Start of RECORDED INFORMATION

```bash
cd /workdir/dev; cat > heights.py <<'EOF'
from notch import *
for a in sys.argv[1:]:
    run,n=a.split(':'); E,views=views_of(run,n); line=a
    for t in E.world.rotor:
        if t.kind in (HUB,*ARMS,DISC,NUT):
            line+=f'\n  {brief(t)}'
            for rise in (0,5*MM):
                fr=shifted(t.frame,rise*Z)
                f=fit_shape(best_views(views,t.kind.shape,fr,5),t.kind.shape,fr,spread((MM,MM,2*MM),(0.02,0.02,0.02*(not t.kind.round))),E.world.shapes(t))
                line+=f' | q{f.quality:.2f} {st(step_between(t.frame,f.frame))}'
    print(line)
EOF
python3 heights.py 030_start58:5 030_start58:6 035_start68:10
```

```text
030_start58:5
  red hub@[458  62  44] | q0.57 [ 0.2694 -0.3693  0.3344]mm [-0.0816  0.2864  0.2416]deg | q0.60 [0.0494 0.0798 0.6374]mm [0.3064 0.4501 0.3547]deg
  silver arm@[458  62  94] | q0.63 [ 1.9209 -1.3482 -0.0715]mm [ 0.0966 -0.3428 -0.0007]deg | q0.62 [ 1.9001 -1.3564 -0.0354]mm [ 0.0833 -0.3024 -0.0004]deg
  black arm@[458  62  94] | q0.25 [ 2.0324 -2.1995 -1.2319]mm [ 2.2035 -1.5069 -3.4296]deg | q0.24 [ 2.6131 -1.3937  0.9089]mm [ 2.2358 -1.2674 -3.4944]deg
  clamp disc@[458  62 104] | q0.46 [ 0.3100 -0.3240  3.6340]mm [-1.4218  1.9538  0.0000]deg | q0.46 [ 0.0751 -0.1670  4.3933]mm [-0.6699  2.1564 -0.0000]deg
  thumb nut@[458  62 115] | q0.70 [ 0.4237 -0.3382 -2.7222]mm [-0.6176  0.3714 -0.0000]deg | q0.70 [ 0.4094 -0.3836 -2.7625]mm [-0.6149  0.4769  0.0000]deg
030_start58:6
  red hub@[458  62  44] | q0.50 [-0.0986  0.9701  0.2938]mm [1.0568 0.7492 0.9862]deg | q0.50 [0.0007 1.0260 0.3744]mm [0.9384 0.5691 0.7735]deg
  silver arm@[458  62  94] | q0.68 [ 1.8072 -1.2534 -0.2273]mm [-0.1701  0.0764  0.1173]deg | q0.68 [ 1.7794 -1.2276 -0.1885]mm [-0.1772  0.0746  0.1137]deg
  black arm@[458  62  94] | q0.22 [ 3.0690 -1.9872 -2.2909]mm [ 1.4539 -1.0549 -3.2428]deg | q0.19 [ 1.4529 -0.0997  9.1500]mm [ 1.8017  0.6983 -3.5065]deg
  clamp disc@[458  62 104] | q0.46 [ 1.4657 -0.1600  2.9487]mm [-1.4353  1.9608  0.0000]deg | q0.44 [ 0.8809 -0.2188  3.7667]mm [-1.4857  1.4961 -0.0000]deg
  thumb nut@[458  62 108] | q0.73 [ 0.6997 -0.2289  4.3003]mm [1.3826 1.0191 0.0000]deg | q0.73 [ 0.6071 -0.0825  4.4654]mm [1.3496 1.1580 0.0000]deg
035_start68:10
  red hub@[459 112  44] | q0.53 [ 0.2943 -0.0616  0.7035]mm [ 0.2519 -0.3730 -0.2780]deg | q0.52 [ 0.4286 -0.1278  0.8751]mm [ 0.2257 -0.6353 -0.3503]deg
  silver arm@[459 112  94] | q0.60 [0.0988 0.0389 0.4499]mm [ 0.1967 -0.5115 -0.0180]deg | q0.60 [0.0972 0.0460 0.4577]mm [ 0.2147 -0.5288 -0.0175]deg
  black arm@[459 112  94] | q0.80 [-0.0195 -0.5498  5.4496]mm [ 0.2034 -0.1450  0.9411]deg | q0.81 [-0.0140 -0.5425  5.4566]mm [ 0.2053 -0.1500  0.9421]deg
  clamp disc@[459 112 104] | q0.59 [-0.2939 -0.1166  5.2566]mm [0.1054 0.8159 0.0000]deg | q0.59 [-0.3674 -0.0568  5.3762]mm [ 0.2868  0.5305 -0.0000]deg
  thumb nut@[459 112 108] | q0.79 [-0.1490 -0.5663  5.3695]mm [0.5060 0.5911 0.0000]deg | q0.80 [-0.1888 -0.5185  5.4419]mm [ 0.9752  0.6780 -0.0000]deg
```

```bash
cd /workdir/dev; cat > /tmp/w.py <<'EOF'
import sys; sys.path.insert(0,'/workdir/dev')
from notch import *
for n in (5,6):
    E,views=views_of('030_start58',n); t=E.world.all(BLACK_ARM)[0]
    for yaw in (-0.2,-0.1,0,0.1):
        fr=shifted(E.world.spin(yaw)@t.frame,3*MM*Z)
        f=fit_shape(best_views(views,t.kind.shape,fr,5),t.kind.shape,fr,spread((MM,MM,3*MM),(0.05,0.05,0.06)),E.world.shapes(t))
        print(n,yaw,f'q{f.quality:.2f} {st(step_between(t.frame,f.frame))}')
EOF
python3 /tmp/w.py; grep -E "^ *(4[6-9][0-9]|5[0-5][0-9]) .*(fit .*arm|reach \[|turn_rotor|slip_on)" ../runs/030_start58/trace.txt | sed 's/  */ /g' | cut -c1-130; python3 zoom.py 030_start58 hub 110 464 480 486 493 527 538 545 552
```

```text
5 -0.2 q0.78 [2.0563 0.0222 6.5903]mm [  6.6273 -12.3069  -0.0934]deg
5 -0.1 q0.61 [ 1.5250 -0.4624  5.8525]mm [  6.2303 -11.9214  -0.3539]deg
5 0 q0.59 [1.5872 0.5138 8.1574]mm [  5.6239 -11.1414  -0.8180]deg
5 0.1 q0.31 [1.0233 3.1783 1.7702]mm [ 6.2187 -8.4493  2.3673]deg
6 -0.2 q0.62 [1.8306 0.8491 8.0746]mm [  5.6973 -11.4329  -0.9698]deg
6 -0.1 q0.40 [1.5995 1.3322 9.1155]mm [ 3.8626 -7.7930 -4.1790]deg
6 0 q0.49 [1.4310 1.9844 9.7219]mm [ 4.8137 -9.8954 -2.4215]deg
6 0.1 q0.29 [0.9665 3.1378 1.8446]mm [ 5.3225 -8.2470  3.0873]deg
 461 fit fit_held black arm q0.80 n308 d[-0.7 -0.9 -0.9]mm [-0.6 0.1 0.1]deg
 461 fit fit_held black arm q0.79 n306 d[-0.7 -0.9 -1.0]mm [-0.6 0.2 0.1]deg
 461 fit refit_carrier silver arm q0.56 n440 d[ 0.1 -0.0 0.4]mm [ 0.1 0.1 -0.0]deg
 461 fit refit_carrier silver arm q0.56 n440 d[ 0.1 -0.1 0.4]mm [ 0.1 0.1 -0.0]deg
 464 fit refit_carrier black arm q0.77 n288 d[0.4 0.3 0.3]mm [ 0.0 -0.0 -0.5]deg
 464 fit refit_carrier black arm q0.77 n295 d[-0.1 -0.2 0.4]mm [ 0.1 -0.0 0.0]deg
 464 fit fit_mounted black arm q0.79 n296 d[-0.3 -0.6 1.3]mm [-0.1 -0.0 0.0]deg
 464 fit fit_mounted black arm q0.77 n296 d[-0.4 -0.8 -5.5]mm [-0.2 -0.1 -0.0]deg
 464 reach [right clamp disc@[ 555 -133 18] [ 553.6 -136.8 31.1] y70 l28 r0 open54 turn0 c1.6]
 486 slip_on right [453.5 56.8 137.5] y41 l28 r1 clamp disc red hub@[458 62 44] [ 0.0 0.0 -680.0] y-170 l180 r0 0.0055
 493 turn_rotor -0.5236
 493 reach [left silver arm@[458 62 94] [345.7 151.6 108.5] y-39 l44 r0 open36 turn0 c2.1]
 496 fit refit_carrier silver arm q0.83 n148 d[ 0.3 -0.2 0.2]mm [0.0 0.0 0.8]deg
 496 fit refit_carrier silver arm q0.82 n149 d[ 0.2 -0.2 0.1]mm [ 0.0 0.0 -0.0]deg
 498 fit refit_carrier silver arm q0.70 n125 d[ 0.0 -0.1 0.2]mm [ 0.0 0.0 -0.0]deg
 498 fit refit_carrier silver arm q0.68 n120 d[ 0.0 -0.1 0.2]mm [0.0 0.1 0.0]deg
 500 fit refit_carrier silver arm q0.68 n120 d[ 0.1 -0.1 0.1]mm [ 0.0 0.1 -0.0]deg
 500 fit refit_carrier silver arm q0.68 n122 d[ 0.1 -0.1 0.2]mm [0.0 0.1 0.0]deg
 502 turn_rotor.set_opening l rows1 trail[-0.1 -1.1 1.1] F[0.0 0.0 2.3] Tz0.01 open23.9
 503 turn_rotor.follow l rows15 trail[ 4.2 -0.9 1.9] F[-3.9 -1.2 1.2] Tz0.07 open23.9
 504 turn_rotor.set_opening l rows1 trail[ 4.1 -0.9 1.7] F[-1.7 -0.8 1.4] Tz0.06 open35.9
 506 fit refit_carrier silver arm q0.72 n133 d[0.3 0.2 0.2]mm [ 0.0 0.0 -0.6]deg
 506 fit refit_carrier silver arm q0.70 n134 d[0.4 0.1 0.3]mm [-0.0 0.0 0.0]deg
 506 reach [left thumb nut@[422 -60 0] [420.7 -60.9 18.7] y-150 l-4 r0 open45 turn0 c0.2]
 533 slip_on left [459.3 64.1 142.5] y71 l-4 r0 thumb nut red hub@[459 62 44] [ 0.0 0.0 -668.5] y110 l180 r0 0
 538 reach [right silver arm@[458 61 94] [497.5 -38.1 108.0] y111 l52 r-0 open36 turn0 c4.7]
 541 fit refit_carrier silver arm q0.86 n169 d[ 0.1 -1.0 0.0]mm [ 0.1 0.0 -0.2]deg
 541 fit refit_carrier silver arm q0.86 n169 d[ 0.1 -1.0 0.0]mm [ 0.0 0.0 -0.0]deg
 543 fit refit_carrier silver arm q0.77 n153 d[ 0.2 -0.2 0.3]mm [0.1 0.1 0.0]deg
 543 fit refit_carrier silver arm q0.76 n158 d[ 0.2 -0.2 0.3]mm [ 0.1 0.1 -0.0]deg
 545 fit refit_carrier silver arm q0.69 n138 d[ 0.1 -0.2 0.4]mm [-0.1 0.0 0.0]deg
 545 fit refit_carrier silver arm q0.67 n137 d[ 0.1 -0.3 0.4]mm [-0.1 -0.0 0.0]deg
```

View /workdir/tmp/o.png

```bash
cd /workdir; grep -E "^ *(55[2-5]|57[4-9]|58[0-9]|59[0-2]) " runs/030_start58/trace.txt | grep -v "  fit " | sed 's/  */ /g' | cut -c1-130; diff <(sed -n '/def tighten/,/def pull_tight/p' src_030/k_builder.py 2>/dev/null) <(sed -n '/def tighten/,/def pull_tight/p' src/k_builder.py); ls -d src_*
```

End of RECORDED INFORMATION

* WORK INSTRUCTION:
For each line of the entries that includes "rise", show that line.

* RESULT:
            for rise in (0,5*MM):
                fr=shifted(t.frame,rise*Z)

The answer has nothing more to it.